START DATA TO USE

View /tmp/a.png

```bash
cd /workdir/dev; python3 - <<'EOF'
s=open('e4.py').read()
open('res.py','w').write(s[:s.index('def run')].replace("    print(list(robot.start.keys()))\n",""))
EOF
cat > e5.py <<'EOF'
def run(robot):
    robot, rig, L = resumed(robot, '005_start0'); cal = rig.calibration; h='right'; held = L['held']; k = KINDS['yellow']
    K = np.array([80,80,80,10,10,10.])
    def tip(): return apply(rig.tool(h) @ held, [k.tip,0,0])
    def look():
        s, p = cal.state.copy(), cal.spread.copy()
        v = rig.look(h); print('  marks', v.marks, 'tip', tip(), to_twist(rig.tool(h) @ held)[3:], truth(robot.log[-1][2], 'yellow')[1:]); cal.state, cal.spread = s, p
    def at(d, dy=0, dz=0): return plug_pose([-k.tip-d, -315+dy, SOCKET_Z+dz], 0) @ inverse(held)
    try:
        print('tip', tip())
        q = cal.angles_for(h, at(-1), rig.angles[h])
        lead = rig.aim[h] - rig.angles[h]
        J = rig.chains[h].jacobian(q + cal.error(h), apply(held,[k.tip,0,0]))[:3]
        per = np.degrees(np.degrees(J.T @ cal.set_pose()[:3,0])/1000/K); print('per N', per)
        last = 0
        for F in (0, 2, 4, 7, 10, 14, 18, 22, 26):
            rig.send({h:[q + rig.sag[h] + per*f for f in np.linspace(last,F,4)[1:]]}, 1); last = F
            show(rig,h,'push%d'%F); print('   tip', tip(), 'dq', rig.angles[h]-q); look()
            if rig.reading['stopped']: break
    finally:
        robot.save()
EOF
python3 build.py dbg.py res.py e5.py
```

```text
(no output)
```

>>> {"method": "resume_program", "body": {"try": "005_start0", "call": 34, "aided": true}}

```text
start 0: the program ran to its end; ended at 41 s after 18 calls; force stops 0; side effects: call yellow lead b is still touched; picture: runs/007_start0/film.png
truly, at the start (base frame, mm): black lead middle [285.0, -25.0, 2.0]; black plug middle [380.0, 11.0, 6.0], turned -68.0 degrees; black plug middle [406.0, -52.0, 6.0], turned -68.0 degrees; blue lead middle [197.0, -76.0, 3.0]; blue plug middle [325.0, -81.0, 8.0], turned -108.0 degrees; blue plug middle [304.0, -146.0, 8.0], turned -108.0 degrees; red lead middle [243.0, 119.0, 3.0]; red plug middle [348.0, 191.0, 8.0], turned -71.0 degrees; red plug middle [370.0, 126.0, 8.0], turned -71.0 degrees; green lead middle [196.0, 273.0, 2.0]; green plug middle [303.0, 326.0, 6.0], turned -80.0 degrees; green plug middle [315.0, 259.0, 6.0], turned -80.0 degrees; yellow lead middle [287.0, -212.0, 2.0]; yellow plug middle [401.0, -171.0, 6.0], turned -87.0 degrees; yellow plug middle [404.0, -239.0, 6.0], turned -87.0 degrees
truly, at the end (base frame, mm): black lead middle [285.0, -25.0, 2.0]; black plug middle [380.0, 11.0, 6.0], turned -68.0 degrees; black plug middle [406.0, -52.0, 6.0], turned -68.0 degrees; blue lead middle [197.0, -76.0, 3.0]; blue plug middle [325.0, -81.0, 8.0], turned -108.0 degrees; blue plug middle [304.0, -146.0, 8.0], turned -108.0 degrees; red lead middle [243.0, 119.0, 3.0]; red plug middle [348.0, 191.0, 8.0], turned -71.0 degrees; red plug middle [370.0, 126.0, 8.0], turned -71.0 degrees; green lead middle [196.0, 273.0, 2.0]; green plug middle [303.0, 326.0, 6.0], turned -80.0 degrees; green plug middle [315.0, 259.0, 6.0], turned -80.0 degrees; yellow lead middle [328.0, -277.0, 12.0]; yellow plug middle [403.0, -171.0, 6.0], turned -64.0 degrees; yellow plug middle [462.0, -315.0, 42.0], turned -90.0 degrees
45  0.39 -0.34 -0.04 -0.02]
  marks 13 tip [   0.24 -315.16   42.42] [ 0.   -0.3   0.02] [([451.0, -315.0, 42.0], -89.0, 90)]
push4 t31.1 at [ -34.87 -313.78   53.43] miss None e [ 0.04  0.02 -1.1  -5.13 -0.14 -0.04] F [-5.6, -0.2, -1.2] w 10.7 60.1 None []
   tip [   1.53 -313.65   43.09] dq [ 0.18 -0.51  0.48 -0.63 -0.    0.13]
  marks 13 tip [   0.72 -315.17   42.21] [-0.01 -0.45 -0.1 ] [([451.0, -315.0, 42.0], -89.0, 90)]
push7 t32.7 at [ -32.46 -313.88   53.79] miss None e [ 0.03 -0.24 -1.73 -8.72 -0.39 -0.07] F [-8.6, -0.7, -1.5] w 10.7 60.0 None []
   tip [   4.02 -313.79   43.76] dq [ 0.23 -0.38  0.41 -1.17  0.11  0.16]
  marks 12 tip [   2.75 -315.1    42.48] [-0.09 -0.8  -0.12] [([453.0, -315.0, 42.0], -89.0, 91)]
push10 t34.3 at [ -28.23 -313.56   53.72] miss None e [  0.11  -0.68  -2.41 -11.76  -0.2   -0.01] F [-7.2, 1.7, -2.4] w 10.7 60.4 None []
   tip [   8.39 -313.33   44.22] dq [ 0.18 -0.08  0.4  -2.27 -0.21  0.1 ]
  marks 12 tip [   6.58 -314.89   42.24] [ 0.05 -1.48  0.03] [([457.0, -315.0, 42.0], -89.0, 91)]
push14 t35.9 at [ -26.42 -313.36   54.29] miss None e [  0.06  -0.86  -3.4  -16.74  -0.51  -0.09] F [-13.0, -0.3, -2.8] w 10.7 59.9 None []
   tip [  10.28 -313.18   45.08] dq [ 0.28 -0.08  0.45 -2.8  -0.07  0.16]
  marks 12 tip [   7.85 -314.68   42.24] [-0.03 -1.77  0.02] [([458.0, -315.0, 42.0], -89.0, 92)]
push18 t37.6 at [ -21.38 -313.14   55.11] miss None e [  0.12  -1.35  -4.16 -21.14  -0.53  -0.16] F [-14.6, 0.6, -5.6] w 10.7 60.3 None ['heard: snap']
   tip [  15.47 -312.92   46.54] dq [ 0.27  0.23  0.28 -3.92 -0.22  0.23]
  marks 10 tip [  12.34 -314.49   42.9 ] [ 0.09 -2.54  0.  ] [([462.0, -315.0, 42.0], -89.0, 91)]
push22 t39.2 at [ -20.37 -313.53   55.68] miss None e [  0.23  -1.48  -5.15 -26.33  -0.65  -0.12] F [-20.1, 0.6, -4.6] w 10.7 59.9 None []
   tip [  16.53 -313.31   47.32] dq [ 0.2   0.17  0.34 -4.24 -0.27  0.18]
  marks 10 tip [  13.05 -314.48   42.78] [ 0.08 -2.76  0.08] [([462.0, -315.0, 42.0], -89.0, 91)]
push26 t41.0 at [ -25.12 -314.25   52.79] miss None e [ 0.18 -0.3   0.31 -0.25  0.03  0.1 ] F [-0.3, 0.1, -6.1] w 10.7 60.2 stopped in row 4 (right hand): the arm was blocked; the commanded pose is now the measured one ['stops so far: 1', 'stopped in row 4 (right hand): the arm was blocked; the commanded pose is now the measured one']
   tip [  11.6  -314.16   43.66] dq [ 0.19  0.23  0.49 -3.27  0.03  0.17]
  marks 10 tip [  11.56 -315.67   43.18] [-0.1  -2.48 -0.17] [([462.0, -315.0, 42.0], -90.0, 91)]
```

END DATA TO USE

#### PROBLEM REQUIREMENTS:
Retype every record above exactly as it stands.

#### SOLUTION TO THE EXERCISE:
View /tmp/a.png

```bash
cd /workdir/dev; python3 - <<'EOF'
s=open('e4.py').read()
open('res.py','w').write(s[:s.index('def run')].replace("    print(list(robot.start.keys()))\n",""))
EOF
cat > e5.py <<'EOF'
def run(robot):
    robot, rig, L = resumed(robot, '005_start0'); cal = rig.calibration; h='right'; held = L['held']; k = KINDS['yellow']
    K = np.array([80,80,80,10,10,10.])
    def tip(): return apply(rig.tool(h) @ held, [k.tip,0,0])
    def look():
        s, p = cal.state.copy(), cal.spread.copy()
        v = rig.look(h); print('  marks', v.marks, 'tip', tip(), to_twist(rig.tool(h) @ held)[3:], truth(robot.log[-1][2], 'yellow')[1:]); cal.state, cal.spread = s, p
    def at(d, dy=0, dz=0): return plug_pose([-k.tip-d, -315+dy, SOCKET_Z+dz], 0) @ inverse(held)
    try:
        print('tip', tip())
        q = cal.angles_for(h, at(-1), rig.angles[h])
        lead = rig.aim[h] - rig.angles[h]
        J = rig.chains[h].jacobian(q + cal.error(h), apply(held,[k.tip,0,0]))[:3]
        per = np.degrees(np.degrees(J.T @ cal.set_pose()[:3,0])/1000/K); print('per N', per)
        last = 0
        for F in (0, 2, 4, 7, 10, 14, 18, 22, 26):
            rig.send({h:[q + rig.sag[h] + per*f for f in np.linspace(last,F,4)[1:]]}, 1); last = F
            show(rig,h,'push%d'%F); print('   tip', tip(), 'dq', rig.angles[h]-q); look()
            if rig.reading['stopped']: break
    finally:
        robot.save()
EOF
python3 build.py dbg.py res.py e5.py
```

```text
(no output)
```

>>> {"method": "resume_program", "body": {"try": "005_start0", "call": 34, "aided": true}}

```text
start 0: the program ran to its end; ended at 41 s after 18 calls; force stops 0; side effects: call yellow lead b is still touched; picture: runs/007_start0/film.png
truly, at the start (base frame, mm): black lead middle [285.0, -25.0, 2.0]; black plug middle [380.0, 11.0, 6.0], turned -68.0 degrees; black plug middle [406.0, -52.0, 6.0], turned -68.0 degrees; blue lead middle [197.0, -76.0, 3.0]; blue plug middle [325.0, -81.0, 8.0], turned -108.0 degrees; blue plug middle [304.0, -146.0, 8.0], turned -108.0 degrees; red lead middle [243.0, 119.0, 3.0]; red plug middle [348.0, 191.0, 8.0], turned -71.0 degrees; red plug middle [370.0, 126.0, 8.0], turned -71.0 degrees; green lead middle [196.0, 273.0, 2.0]; green plug middle [303.0, 326.0, 6.0], turned -80.0 degrees; green plug middle [315.0, 259.0, 6.0], turned -80.0 degrees; yellow lead middle [287.0, -212.0, 2.0]; yellow plug middle [401.0, -171.0, 6.0], turned -87.0 degrees; yellow plug middle [404.0, -239.0, 6.0], turned -87.0 degrees
truly, at the end (base frame, mm): black lead middle [285.0, -25.0, 2.0]; black plug middle [380.0, 11.0, 6.0], turned -68.0 degrees; black plug middle [406.0, -52.0, 6.0], turned -68.0 degrees; blue lead middle [197.0, -76.0, 3.0]; blue plug middle [325.0, -81.0, 8.0], turned -108.0 degrees; blue plug middle [304.0, -146.0, 8.0], turned -108.0 degrees; red lead middle [243.0, 119.0, 3.0]; red plug middle [348.0, 191.0, 8.0], turned -71.0 degrees; red plug middle [370.0, 126.0, 8.0], turned -71.0 degrees; green lead middle [196.0, 273.0, 2.0]; green plug middle [303.0, 326.0, 6.0], turned -80.0 degrees; green plug middle [315.0, 259.0, 6.0], turned -80.0 degrees; yellow lead middle [328.0, -277.0, 12.0]; yellow plug middle [403.0, -171.0, 6.0], turned -64.0 degrees; yellow plug middle [462.0, -315.0, 42.0], turned -90.0 degrees
45  0.39 -0.34 -0.04 -0.02]
  marks 13 tip [   0.24 -315.16   42.42] [ 0.   -0.3   0.02] [([451.0, -315.0, 42.0], -89.0, 90)]
push4 t31.1 at [ -34.87 -313.78   53.43] miss None e [ 0.04  0.02 -1.1  -5.13 -0.14 -0.04] F [-5.6, -0.2, -1.2] w 10.7 60.1 None []
   tip [   1.53 -313.65   43.09] dq [ 0.18 -0.51  0.48 -0.63 -0.    0.13]
  marks 13 tip [   0.72 -315.17   42.21] [-0.01 -0.45 -0.1 ] [([451.0, -315.0, 42.0], -89.0, 90)]
push7 t32.7 at [ -32.46 -313.88   53.79] miss None e [ 0.03 -0.24 -1.73 -8.72 -0.39 -0.07] F [-8.6, -0.7, -1.5] w 10.7 60.0 None []
   tip [   4.02 -313.79   43.76] dq [ 0.23 -0.38  0.41 -1.17  0.11  0.16]
  marks 12 tip [   2.75 -315.1    42.48] [-0.09 -0.8  -0.12] [([453.0, -315.0, 42.0], -89.0, 91)]
push10 t34.3 at [ -28.23 -313.56   53.72] miss None e [  0.11  -0.68  -2.41 -11.76  -0.2   -0.01] F [-7.2, 1.7, -2.4] w 10.7 60.4 None []
   tip [   8.39 -313.33   44.22] dq [ 0.18 -0.08  0.4  -2.27 -0.21  0.1 ]
  marks 12 tip [   6.58 -314.89   42.24] [ 0.05 -1.48  0.03] [([457.0, -315.0, 42.0], -89.0, 91)]
push14 t35.9 at [ -26.42 -313.36   54.29] miss None e [  0.06  -0.86  -3.4  -16.74  -0.51  -0.09] F [-13.0, -0.3, -2.8] w 10.7 59.9 None []
   tip [  10.28 -313.18   45.08] dq [ 0.28 -0.08  0.45 -2.8  -0.07  0.16]
  marks 12 tip [   7.85 -314.68   42.24] [-0.03 -1.77  0.02] [([458.0, -315.0, 42.0], -89.0, 92)]
push18 t37.6 at [ -21.38 -313.14   55.11] miss None e [  0.12  -1.35  -4.16 -21.14  -0.53  -0.16] F [-14.6, 0.6, -5.6] w 10.7 60.3 None ['heard: snap']
   tip [  15.47 -312.92   46.54] dq [ 0.27  0.23  0.28 -3.92 -0.22  0.23]
  marks 10 tip [  12.34 -314.49   42.9 ] [ 0.09 -2.54  0.  ] [([462.0, -315.0, 42.0], -89.0, 91)]
push22 t39.2 at [ -20.37 -313.53   55.68] miss None e [  0.23  -1.48  -5.15 -26.33  -0.65  -0.12] F [-20.1, 0.6, -4.6] w 10.7 59.9 None []
   tip [  16.53 -313.31   47.32] dq [ 0.2   0.17  0.34 -4.24 -0.27  0.18]
  marks 10 tip [  13.05 -314.48   42.78] [ 0.08 -2.76  0.08] [([462.0, -315.0, 42.0], -89.0, 91)]
push26 t41.0 at [ -25.12 -314.25   52.79] miss None e [ 0.18 -0.3   0.31 -0.25  0.03  0.1 ] F [-0.3, 0.1, -6.1] w 10.7 60.2 stopped in row 4 (right hand): the arm was blocked; the commanded pose is now the measured one ['stops so far: 1', 'stopped in row 4 (right hand): the arm was blocked; the commanded pose is now the measured one']
   tip [  11.6  -314.16   43.66] dq [ 0.19  0.23  0.49 -3.27  0.03  0.17]
  marks 10 tip [  11.56 -315.67   43.18] [-0.1  -2.48 -0.17] [([462.0, -315.0, 42.0], -90.0, 91)]
```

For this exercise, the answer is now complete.